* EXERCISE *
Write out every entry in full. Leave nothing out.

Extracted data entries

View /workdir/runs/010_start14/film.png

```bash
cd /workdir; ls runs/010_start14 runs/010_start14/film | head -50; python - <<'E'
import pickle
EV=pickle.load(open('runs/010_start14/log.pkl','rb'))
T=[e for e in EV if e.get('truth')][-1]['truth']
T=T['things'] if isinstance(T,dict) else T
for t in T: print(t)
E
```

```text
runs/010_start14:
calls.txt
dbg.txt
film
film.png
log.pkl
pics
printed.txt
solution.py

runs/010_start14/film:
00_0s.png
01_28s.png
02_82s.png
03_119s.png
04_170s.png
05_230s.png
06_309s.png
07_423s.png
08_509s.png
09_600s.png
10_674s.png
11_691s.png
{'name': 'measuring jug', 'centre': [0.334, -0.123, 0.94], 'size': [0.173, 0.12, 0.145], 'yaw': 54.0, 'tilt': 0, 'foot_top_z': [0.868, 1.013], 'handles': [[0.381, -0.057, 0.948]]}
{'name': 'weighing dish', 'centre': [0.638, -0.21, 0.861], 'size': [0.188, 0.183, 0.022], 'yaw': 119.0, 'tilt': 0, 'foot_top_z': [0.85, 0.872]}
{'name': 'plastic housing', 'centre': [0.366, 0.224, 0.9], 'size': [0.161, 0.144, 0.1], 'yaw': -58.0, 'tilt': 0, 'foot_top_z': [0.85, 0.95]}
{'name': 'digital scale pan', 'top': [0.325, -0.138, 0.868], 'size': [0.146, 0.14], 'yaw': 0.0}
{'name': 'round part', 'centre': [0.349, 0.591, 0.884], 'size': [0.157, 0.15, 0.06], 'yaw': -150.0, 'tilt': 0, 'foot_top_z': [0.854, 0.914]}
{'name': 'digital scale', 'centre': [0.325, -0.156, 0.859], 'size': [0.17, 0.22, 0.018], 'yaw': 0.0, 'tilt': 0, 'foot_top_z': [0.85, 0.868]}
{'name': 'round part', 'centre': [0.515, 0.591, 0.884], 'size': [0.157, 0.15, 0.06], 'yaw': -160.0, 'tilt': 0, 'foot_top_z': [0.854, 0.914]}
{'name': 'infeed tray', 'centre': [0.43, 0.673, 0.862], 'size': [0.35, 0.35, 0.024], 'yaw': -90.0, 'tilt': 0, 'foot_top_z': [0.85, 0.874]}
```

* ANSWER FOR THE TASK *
View /workdir/runs/010_start14/film.png

```bash
cd /workdir; ls runs/010_start14 runs/010_start14/film | head -50; python - <<'E'
import pickle
EV=pickle.load(open('runs/010_start14/log.pkl','rb'))
T=[e for e in EV if e.get('truth')][-1]['truth']
T=T['things'] if isinstance(T,dict) else T
for t in T: print(t)
E
```

```text
runs/010_start14:
calls.txt
dbg.txt
film
film.png
log.pkl
pics
printed.txt
solution.py

runs/010_start14/film:
00_0s.png
01_28s.png
02_82s.png
03_119s.png
04_170s.png
05_230s.png
06_309s.png
07_423s.png
08_509s.png
09_600s.png
10_674s.png
11_691s.png
{'name': 'measuring jug', 'centre': [0.334, -0.123, 0.94], 'size': [0.173, 0.12, 0.145], 'yaw': 54.0, 'tilt': 0, 'foot_top_z': [0.868, 1.013], 'handles': [[0.381, -0.057, 0.948]]}
{'name': 'weighing dish', 'centre': [0.638, -0.21, 0.861], 'size': [0.188, 0.183, 0.022], 'yaw': 119.0, 'tilt': 0, 'foot_top_z': [0.85, 0.872]}
{'name': 'plastic housing', 'centre': [0.366, 0.224, 0.9], 'size': [0.161, 0.144, 0.1], 'yaw': -58.0, 'tilt': 0, 'foot_top_z': [0.85, 0.95]}
{'name': 'digital scale pan', 'top': [0.325, -0.138, 0.868], 'size': [0.146, 0.14], 'yaw': 0.0}
{'name': 'round part', 'centre': [0.349, 0.591, 0.884], 'size': [0.157, 0.15, 0.06], 'yaw': -150.0, 'tilt': 0, 'foot_top_z': [0.854, 0.914]}
{'name': 'digital scale', 'centre': [0.325, -0.156, 0.859], 'size': [0.17, 0.22, 0.018], 'yaw': 0.0, 'tilt': 0, 'foot_top_z': [0.85, 0.868]}
{'name': 'round part', 'centre': [0.515, 0.591, 0.884], 'size': [0.157, 0.15, 0.06], 'yaw': -160.0, 'tilt': 0, 'foot_top_z': [0.854, 0.914]}
{'name': 'infeed tray', 'centre': [0.43, 0.673, 0.862], 'size': [0.35, 0.35, 0.024], 'yaw': -90.0, 'tilt': 0, 'foot_top_z': [0.85, 0.874]}
```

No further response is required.